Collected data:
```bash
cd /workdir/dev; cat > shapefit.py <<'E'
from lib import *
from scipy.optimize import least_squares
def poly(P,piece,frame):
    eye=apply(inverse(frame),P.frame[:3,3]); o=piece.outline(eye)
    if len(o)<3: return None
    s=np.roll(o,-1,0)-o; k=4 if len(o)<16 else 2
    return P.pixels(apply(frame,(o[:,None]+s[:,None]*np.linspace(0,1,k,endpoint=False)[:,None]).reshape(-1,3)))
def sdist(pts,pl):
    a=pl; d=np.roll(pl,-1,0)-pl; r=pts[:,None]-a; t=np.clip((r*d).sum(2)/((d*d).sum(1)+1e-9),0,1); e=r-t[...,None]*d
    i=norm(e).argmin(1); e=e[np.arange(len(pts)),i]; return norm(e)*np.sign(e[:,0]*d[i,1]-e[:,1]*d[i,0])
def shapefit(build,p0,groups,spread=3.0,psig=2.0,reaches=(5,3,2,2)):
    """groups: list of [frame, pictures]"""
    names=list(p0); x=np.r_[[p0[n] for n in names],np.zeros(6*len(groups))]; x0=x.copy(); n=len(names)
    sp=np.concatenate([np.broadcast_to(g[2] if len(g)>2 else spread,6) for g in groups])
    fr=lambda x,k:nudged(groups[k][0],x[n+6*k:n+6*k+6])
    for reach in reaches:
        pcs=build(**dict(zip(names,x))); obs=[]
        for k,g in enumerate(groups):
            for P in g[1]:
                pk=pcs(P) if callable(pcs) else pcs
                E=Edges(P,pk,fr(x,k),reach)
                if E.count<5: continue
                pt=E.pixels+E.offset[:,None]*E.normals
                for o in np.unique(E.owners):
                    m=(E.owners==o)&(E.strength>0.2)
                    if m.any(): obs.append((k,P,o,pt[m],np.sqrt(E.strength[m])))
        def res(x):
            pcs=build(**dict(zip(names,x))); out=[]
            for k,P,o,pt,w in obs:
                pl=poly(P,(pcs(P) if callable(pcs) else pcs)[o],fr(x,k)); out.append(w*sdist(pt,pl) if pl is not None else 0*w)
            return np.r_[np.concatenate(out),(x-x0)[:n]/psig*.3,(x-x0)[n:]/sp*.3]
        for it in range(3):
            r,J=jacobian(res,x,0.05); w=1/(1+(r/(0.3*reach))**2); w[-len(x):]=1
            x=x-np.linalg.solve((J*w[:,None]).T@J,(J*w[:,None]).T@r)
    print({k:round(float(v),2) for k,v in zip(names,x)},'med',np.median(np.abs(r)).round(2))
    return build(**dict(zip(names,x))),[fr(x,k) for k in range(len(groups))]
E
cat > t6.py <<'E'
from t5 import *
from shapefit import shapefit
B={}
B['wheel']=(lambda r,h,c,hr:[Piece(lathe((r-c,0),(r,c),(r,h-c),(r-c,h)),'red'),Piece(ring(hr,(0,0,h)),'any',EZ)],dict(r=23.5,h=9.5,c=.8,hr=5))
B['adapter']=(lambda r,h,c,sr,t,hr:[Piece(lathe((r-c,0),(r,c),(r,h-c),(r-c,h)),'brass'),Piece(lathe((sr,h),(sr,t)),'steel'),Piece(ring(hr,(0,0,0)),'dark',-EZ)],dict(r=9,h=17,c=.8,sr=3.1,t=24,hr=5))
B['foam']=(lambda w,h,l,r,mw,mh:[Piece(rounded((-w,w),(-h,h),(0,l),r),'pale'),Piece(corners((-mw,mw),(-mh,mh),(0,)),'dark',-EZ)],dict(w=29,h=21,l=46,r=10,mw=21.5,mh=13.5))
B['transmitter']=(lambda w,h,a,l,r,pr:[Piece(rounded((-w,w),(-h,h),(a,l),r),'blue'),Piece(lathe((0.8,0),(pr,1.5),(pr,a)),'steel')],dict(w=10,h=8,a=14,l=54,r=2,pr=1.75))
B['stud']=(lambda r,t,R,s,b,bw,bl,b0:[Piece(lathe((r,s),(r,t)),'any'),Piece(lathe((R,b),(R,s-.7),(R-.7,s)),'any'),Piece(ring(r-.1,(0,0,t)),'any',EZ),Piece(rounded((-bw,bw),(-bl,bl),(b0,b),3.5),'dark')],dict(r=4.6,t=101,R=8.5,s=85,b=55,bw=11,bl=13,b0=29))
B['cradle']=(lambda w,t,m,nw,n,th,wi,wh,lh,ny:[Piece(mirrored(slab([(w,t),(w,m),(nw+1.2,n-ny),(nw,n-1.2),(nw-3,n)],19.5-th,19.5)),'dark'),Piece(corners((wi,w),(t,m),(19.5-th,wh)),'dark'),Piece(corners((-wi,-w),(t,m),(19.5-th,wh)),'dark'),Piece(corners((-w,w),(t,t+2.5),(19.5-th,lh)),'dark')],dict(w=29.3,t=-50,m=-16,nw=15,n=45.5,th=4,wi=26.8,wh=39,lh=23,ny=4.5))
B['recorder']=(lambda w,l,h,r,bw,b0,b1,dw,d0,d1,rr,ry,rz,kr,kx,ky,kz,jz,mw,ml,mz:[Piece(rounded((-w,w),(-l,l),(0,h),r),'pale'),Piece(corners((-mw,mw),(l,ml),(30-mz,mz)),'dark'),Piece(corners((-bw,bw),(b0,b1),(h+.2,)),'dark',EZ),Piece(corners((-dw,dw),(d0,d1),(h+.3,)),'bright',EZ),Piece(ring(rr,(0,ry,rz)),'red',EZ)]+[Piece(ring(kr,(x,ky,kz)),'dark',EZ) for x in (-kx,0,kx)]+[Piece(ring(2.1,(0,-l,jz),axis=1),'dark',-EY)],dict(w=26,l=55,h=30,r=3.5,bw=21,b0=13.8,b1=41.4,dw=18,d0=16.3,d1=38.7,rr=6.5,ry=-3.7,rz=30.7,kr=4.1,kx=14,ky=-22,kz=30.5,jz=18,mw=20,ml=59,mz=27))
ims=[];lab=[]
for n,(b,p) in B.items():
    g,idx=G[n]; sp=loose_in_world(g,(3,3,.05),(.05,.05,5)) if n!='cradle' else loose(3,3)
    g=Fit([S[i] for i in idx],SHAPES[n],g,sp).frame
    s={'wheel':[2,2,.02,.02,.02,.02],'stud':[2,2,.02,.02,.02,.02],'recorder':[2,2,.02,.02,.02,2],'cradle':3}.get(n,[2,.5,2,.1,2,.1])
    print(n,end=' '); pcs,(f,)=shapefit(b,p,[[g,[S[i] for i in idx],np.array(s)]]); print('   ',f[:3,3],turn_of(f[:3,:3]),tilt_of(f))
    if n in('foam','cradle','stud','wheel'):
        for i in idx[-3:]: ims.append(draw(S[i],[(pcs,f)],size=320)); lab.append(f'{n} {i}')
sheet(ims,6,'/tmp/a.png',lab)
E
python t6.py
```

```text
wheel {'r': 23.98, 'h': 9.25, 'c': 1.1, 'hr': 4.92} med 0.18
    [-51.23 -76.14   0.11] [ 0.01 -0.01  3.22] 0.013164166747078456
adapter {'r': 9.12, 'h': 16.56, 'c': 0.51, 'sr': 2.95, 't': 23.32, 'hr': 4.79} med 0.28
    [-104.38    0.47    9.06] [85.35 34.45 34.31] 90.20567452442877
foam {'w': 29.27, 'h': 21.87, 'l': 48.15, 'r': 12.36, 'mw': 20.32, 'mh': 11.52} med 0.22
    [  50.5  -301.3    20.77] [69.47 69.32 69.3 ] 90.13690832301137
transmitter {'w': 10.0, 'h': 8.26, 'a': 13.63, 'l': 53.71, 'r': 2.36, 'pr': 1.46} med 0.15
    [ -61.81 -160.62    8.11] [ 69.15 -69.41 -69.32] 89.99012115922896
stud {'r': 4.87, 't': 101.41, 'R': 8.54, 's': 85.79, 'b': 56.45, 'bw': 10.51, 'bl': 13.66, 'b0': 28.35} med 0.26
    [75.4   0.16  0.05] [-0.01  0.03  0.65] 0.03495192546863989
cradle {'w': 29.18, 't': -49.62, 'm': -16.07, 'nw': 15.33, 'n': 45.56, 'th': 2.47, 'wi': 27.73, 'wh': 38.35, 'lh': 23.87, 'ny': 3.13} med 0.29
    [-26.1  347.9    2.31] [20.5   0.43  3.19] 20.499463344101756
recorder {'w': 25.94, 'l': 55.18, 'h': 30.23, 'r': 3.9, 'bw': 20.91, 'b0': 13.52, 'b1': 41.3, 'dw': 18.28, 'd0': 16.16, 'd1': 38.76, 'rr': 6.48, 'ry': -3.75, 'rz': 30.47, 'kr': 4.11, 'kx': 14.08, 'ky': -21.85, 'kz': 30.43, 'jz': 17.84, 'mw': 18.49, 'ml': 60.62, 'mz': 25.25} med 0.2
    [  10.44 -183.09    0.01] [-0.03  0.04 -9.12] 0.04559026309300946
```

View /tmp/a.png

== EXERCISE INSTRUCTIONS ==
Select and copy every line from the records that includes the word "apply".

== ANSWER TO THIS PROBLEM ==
    eye=apply(inverse(frame),P.frame[:3,3]); o=piece.outline(eye)
    return P.pixels(apply(frame,(o[:,None]+s[:,None]*np.linspace(0,1,k,endpoint=False)[:,None]).reshape(-1,3)))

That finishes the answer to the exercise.